TSNE¶
Local probability layout ยท Rust backend
t-SNE constructs high-dimensional neighbor probabilities and optimizes a low-dimensional layout. Local groupings are its primary interpretation; distances between separate islands are not a calibrated measure of original separation.
perplexity controls neighborhood scale. early_exaggeration adjusts early
attraction; learning_rate and n_iter control optimization. The implementation
requires at least four samples; choose perplexity below your sample count.

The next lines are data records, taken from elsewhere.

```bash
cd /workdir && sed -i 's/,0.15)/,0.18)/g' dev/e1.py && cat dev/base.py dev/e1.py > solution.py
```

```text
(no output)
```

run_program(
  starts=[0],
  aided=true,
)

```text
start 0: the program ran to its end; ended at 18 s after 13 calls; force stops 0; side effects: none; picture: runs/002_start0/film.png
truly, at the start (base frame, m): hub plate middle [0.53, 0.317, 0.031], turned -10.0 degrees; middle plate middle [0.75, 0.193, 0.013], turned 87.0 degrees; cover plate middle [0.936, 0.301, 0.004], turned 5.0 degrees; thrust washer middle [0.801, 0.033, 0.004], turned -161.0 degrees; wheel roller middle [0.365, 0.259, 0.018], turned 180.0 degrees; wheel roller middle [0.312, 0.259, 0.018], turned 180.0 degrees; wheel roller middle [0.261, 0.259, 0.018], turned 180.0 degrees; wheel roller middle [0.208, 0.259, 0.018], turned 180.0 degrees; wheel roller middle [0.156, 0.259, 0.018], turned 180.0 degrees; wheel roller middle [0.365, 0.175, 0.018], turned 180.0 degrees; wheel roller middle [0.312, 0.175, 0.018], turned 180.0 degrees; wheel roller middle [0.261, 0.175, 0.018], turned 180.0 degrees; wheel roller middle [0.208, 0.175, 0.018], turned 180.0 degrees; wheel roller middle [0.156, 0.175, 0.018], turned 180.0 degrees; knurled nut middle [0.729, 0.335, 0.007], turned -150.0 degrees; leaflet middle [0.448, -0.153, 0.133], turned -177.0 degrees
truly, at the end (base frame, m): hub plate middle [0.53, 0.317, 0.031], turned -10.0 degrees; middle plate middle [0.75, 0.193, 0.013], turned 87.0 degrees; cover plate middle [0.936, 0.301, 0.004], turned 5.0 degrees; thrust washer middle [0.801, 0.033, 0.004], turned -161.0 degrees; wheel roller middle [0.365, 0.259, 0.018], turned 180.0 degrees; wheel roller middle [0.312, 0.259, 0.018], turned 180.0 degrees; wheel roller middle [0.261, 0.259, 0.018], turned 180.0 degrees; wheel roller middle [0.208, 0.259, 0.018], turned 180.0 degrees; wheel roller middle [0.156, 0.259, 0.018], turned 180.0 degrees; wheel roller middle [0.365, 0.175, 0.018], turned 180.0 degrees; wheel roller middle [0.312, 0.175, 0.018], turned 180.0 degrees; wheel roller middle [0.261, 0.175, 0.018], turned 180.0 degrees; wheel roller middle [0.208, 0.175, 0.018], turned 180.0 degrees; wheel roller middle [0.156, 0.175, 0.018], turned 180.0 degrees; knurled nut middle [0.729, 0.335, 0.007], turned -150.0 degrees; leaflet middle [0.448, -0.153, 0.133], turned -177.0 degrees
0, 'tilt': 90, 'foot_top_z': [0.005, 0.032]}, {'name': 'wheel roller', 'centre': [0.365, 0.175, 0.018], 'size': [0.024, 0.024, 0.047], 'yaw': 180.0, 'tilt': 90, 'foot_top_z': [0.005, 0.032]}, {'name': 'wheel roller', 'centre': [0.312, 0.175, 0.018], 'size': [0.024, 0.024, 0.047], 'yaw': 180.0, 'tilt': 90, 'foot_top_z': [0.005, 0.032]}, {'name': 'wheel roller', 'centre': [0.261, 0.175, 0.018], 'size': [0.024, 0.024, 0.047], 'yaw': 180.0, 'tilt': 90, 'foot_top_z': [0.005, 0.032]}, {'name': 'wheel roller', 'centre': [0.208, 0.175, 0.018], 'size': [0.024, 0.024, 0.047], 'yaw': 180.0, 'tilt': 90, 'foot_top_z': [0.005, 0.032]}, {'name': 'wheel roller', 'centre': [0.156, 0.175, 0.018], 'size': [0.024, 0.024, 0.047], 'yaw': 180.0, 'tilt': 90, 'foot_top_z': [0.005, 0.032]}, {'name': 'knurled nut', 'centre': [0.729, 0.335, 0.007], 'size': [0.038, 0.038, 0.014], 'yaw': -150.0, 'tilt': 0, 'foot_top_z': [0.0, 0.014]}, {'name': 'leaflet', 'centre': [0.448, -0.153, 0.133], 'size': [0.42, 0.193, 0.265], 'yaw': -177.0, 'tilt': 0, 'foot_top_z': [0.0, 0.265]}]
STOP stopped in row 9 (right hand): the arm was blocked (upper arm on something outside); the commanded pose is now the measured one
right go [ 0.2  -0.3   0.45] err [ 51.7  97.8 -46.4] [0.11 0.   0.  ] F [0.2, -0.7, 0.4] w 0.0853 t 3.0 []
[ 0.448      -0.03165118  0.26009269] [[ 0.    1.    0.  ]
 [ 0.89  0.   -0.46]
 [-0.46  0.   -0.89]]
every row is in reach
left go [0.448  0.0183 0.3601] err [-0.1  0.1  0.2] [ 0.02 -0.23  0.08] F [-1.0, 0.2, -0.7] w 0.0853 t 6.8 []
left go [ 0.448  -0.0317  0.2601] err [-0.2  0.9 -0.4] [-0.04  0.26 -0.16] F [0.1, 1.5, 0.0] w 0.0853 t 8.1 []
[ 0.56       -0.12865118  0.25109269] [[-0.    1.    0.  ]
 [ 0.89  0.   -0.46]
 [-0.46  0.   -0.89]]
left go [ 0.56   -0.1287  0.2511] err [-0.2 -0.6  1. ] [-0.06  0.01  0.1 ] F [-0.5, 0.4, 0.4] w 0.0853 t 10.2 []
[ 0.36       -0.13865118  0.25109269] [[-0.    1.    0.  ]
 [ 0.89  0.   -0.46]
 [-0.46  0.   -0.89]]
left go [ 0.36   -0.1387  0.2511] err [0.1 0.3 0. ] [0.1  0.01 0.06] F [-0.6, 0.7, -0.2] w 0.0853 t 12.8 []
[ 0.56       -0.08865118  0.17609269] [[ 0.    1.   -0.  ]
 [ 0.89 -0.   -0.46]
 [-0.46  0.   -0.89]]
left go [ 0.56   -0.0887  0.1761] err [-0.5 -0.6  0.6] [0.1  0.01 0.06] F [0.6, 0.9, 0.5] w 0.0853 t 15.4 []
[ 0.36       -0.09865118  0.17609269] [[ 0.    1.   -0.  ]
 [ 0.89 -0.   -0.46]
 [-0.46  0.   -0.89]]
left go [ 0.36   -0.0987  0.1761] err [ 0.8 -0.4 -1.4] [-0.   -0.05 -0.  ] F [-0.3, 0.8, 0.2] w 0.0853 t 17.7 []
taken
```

use_barnes_hut=None selects Barnes-Hut automatically for more than 1,000 samples
when n_components=2. theta controls that approximation. Other output dimensions
use exact repulsion. min_grad_norm and n_iter_without_progress control early
stopping. Input pairwise distances and affinities are still dense, so Barnes-Hut
does not make this implementation an end-to-end linear-memory algorithm.
Only fit_transform(X) is exposed; there is no learned transform for new rows.
Constructor¶
squeeze.TSNE(n_components=2, perplexity=30.0, learning_rate=200.0, n_iter=1000, early_exaggeration=12.0, random_state=None, theta=0.5, use_barnes_hut=None, min_grad_norm=1e-07, n_iter_without_progress=300)
Example¶
import numpy as np
from sklearn.datasets import load_digits
from squeeze import TSNE
X = np.ascontiguousarray(load_digits().data[:100], dtype=np.float64)
embedding = TSNE(perplexity=15.0, n_iter=300, random_state=42).fit_transform(X)
assert embedding.shape == (100, 2)
assert np.isfinite(embedding).all()
The example uses a small Digits subset to check the API. See the full benchmark for measured quality and runtime, and data requirements before substituting your own input.